TAXI!!!!

Here’s my review, courtesy of The Dispatch

The Taxi That Hurried
By Lucy Sprague Mitchell
Irma Simonton Black and Jessie Stanton
Pictures by Tibor Gergely
Published in 1943 by Golden Books

This children’s story is about a cute little yellow taxi with red stripes all around its body that lives and drives in some vaguely Philadelphia-ish American city circa WWII.

“It was a smart little taxi. For it could start fast-jerk-whizz!! It could tear along the street-whizz-squeak!! It could stop fast-squeak-jerk!! Its driver’s name was Bill. Together they made a speedy pair.”

While enjoying a smoke at his hackstand, our driver Bill is approached by a woman and her son who are running late and need a ride to the train station. On their journey, Bill drives like a maniac and they get stopped by the police, blocked by a coal truck and finally stuck in a traffic jam. Like all good cabbies, Bill lays into the horn to clear those pesky other vehicles and somehow ekes through the masses around the station and gets the family to their train with seconds to spare.
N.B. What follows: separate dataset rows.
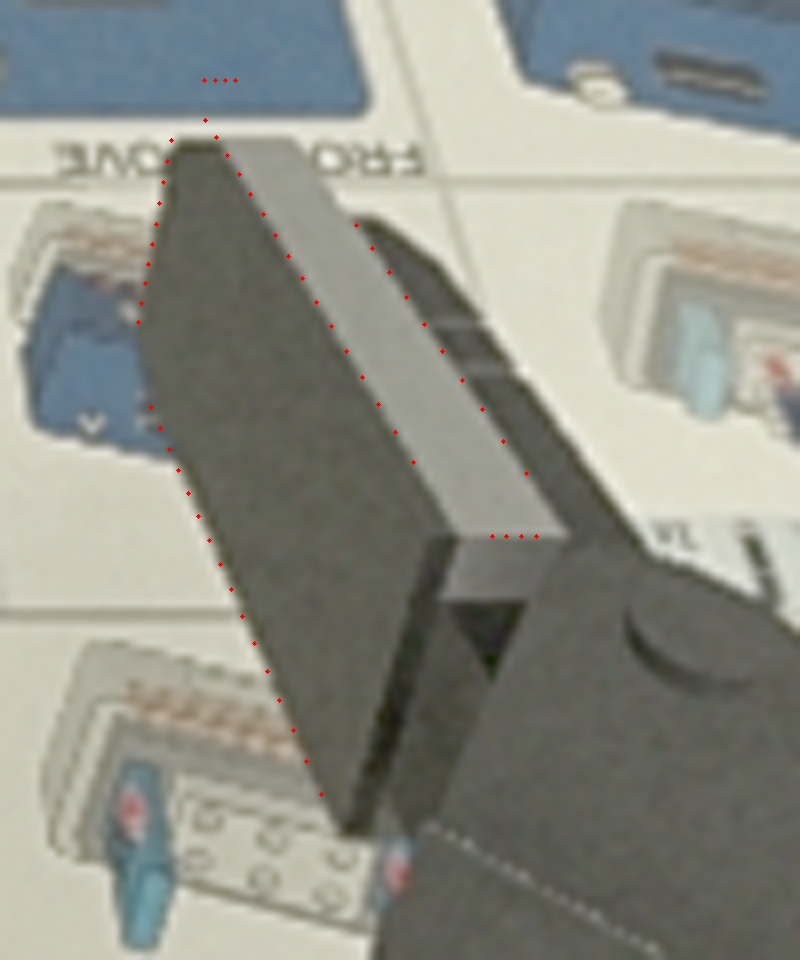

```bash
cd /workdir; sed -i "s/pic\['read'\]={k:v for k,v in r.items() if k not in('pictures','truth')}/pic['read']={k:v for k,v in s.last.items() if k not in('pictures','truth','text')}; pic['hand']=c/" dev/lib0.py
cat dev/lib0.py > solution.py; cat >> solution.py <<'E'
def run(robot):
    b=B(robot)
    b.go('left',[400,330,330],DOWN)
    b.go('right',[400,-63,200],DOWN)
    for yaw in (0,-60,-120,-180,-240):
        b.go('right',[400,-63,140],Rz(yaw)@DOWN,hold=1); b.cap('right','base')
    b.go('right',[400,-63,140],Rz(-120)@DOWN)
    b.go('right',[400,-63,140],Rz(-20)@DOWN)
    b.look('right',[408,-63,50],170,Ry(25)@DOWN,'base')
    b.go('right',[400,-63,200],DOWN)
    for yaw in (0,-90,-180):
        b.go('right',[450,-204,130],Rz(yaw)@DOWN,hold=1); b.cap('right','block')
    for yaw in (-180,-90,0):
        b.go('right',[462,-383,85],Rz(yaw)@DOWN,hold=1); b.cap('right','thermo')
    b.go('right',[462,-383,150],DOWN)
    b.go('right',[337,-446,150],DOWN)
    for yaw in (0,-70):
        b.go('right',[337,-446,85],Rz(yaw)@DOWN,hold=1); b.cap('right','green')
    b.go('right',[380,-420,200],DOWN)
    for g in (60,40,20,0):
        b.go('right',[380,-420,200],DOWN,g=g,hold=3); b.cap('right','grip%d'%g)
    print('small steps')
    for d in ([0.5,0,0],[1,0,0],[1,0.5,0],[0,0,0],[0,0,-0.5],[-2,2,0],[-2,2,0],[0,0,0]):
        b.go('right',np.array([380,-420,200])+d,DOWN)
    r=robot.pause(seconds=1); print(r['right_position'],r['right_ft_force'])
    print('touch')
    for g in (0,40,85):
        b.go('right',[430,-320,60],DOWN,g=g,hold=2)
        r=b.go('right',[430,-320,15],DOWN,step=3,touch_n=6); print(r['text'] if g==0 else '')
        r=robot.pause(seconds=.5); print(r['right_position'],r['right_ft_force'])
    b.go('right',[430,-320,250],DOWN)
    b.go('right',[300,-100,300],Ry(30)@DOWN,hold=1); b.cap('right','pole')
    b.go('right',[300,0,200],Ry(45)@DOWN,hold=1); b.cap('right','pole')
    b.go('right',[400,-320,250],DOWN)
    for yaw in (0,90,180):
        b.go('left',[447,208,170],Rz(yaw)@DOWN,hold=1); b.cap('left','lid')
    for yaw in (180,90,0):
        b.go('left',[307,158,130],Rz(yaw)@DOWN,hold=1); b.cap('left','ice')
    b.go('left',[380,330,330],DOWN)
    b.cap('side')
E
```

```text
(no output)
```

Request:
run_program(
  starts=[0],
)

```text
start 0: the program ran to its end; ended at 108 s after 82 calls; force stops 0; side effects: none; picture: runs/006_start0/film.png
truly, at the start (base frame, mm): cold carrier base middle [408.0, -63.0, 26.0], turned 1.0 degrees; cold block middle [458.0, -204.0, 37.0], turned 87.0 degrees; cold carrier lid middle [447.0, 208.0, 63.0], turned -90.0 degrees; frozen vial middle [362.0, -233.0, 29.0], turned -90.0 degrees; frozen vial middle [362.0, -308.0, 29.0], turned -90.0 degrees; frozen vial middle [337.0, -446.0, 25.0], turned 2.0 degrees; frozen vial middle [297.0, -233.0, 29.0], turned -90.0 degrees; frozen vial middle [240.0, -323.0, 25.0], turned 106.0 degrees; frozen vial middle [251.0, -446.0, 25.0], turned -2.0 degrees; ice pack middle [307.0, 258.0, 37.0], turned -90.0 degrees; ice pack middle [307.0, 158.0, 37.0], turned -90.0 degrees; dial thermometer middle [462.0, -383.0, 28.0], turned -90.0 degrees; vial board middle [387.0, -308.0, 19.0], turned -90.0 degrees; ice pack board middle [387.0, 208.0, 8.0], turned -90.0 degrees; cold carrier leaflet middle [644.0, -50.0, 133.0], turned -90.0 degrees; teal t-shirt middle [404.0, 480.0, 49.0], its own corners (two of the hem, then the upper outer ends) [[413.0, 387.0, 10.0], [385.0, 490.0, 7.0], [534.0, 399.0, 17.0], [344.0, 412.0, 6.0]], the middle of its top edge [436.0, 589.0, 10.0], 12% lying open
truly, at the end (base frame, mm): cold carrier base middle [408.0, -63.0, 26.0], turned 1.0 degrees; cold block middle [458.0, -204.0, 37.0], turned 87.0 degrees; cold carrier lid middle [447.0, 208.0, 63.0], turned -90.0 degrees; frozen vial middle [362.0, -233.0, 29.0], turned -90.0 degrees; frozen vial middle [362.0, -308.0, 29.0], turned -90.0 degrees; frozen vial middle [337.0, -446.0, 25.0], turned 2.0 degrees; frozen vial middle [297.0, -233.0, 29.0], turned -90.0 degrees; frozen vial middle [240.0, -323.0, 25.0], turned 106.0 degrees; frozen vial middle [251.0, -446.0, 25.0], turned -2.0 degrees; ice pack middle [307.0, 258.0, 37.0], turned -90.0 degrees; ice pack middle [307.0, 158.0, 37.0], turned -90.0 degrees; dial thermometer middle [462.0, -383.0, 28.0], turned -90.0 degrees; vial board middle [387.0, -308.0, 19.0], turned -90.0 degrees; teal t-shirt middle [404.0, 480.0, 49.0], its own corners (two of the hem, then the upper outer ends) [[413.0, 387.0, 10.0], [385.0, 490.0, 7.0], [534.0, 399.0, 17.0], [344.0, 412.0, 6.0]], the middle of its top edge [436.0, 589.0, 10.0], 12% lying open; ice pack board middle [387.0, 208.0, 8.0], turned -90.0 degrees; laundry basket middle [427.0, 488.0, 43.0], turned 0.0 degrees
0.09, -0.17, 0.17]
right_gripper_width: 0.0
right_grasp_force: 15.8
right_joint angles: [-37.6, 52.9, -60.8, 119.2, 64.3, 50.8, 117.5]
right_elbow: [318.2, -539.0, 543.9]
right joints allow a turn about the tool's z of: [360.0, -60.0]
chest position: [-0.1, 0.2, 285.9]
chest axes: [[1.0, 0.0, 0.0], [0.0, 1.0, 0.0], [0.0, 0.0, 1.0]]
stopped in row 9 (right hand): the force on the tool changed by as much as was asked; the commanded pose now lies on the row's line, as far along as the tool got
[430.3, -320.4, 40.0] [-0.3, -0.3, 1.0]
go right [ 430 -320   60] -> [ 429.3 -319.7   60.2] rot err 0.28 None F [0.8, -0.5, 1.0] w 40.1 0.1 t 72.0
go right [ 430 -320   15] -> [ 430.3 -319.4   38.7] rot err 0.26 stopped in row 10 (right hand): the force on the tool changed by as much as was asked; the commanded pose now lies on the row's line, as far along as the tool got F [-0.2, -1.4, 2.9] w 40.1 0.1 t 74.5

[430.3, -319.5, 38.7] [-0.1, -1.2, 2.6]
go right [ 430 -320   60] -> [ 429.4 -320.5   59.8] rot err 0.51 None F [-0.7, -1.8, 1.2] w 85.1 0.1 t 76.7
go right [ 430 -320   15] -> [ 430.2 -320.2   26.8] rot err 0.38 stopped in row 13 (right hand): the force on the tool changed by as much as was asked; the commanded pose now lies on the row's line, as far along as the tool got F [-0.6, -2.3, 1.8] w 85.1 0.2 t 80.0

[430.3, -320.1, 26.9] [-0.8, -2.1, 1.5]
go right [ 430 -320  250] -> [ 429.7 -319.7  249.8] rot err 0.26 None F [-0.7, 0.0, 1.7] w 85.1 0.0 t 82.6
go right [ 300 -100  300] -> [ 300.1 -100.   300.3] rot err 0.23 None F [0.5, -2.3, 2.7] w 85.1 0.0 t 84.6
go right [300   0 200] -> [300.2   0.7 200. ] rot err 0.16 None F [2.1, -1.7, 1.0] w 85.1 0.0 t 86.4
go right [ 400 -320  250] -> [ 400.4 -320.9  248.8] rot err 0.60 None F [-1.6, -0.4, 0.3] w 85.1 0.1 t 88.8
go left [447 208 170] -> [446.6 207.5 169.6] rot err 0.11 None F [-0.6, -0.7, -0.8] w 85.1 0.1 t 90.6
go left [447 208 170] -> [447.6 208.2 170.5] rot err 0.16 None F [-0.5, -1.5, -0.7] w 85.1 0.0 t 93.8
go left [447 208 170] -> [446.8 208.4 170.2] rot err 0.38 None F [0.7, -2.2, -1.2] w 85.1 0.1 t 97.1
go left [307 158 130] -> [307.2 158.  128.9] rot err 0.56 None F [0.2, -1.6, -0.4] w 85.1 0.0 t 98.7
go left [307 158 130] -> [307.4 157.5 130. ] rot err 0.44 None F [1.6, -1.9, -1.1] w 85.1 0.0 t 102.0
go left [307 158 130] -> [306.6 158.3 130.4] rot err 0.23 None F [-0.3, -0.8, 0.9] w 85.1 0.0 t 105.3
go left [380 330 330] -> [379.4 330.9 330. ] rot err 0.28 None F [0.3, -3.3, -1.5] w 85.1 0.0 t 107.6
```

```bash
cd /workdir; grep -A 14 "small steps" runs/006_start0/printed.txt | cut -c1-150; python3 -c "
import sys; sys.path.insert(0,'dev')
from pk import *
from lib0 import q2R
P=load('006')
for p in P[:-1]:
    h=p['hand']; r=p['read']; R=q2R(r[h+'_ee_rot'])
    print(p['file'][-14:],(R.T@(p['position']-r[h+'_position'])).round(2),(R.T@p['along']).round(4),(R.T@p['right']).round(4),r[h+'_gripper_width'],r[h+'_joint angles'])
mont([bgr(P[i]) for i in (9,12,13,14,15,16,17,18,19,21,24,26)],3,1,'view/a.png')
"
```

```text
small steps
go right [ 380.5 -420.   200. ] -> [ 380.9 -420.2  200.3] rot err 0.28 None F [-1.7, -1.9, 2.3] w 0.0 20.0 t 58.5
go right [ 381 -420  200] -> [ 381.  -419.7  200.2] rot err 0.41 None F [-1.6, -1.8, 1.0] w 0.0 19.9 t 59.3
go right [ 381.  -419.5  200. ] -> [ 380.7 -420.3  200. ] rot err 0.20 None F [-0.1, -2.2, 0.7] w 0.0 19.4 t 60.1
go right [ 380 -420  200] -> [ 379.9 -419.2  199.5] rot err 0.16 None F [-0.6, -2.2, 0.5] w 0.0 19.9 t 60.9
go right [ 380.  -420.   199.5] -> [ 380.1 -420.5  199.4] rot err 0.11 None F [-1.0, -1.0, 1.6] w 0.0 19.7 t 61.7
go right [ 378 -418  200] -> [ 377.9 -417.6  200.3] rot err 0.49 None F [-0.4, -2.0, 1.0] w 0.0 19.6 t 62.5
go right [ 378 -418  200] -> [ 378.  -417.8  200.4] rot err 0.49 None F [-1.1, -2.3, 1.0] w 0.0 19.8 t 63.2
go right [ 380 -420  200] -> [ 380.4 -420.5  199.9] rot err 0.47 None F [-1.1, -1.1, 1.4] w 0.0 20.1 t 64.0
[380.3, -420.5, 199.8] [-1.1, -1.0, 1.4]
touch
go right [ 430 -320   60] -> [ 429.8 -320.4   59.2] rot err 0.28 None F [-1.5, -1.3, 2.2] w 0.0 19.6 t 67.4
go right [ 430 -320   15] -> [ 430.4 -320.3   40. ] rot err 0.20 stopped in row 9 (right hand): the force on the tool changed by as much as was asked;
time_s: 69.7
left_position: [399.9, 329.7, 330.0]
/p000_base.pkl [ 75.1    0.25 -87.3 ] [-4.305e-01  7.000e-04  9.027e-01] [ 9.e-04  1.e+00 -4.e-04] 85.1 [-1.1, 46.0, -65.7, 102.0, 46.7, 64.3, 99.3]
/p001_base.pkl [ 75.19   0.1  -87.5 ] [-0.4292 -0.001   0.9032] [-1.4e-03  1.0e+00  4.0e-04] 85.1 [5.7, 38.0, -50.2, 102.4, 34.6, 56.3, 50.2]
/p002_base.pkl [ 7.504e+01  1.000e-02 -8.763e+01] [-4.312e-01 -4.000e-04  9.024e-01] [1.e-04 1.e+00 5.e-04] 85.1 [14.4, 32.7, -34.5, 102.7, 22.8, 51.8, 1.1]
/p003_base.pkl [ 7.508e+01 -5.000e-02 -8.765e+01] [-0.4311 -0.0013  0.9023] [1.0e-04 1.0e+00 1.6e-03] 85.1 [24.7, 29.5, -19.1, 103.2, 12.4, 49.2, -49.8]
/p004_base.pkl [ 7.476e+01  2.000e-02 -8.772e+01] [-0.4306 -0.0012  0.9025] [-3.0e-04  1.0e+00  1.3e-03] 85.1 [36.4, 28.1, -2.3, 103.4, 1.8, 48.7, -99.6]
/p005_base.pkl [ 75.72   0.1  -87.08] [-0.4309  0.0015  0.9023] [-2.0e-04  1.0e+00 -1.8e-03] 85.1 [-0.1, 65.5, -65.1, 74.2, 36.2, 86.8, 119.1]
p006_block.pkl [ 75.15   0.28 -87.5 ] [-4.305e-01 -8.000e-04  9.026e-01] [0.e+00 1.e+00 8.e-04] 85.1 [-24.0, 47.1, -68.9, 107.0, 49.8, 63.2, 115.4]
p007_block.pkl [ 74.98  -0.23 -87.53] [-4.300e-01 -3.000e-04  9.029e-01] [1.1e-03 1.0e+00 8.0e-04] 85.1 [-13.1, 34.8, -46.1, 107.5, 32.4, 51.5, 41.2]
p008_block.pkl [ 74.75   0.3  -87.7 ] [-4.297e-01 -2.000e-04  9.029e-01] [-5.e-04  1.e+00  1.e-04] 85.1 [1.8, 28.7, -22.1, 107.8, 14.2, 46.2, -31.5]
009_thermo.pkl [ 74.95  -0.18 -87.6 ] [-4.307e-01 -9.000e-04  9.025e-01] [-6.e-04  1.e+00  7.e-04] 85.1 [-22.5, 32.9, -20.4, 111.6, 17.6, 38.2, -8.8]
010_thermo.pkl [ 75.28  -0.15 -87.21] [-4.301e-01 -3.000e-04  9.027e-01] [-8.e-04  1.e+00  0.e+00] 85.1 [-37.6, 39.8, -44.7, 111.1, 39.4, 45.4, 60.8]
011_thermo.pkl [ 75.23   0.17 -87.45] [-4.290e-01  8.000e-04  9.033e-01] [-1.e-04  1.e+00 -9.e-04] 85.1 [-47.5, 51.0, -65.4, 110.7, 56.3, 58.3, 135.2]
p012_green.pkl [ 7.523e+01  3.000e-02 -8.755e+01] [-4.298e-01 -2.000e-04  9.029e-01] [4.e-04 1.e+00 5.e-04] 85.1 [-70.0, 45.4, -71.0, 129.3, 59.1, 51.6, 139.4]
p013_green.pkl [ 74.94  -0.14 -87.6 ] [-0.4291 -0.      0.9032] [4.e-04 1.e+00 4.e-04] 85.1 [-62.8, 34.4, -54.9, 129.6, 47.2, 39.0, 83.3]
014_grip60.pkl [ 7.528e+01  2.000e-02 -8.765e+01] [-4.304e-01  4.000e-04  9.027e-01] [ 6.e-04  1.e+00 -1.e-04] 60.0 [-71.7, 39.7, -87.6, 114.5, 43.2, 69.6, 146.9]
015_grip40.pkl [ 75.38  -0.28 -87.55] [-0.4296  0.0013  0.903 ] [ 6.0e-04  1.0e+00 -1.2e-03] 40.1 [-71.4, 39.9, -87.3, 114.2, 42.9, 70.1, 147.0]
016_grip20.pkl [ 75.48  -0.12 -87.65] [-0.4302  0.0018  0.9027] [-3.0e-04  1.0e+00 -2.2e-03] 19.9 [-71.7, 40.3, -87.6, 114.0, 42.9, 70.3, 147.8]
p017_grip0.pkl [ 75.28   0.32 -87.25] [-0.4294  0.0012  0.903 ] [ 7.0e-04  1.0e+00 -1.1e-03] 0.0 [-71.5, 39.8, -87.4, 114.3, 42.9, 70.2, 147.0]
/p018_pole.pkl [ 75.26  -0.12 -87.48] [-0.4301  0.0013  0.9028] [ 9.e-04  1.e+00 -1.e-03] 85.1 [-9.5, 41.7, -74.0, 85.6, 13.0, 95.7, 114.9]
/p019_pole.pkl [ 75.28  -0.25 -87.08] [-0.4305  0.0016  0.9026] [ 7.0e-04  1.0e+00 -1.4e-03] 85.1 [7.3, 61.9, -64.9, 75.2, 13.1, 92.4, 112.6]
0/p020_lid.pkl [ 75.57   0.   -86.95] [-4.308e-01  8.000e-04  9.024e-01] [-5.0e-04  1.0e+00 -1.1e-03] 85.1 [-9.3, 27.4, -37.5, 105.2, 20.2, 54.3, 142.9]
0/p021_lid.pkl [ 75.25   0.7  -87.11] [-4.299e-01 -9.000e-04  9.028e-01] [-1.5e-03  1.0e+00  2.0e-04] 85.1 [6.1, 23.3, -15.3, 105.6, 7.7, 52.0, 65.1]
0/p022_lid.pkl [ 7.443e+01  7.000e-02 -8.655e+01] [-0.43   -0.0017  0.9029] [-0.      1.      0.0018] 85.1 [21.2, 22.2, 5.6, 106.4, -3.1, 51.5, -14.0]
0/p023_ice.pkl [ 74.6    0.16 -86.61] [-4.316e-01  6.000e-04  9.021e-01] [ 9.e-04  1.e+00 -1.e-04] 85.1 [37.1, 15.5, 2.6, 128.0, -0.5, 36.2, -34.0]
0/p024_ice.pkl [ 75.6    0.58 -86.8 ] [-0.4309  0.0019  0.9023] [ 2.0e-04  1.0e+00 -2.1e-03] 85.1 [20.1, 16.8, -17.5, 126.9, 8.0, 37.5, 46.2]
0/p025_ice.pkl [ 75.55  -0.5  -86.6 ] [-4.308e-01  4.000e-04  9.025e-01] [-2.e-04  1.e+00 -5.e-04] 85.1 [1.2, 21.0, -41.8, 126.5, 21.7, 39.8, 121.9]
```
Terse and thrilling from cover to cover, I was soothed by the cool pastel illustrations of round, clown shaped taxis. In their lyrical, rhyming exchanges, Bill and the mother comment on the taxi industry (“We’re a speedy pair/We can get you there) as well as middle class angst while dealing with Man (“first it’s a cop that makes you stop and now we’re stuck behind a truck”). The ideological climax at the station hammers home two points-how train travel is cold and rigid while automobiles are speedy and flexible-and how man and machine working in tandem can serve the greater good.

(It appears that the reviews of this one at Amazon seem pretty well split about this book. I love this book but understand how someone might really hate it, too.)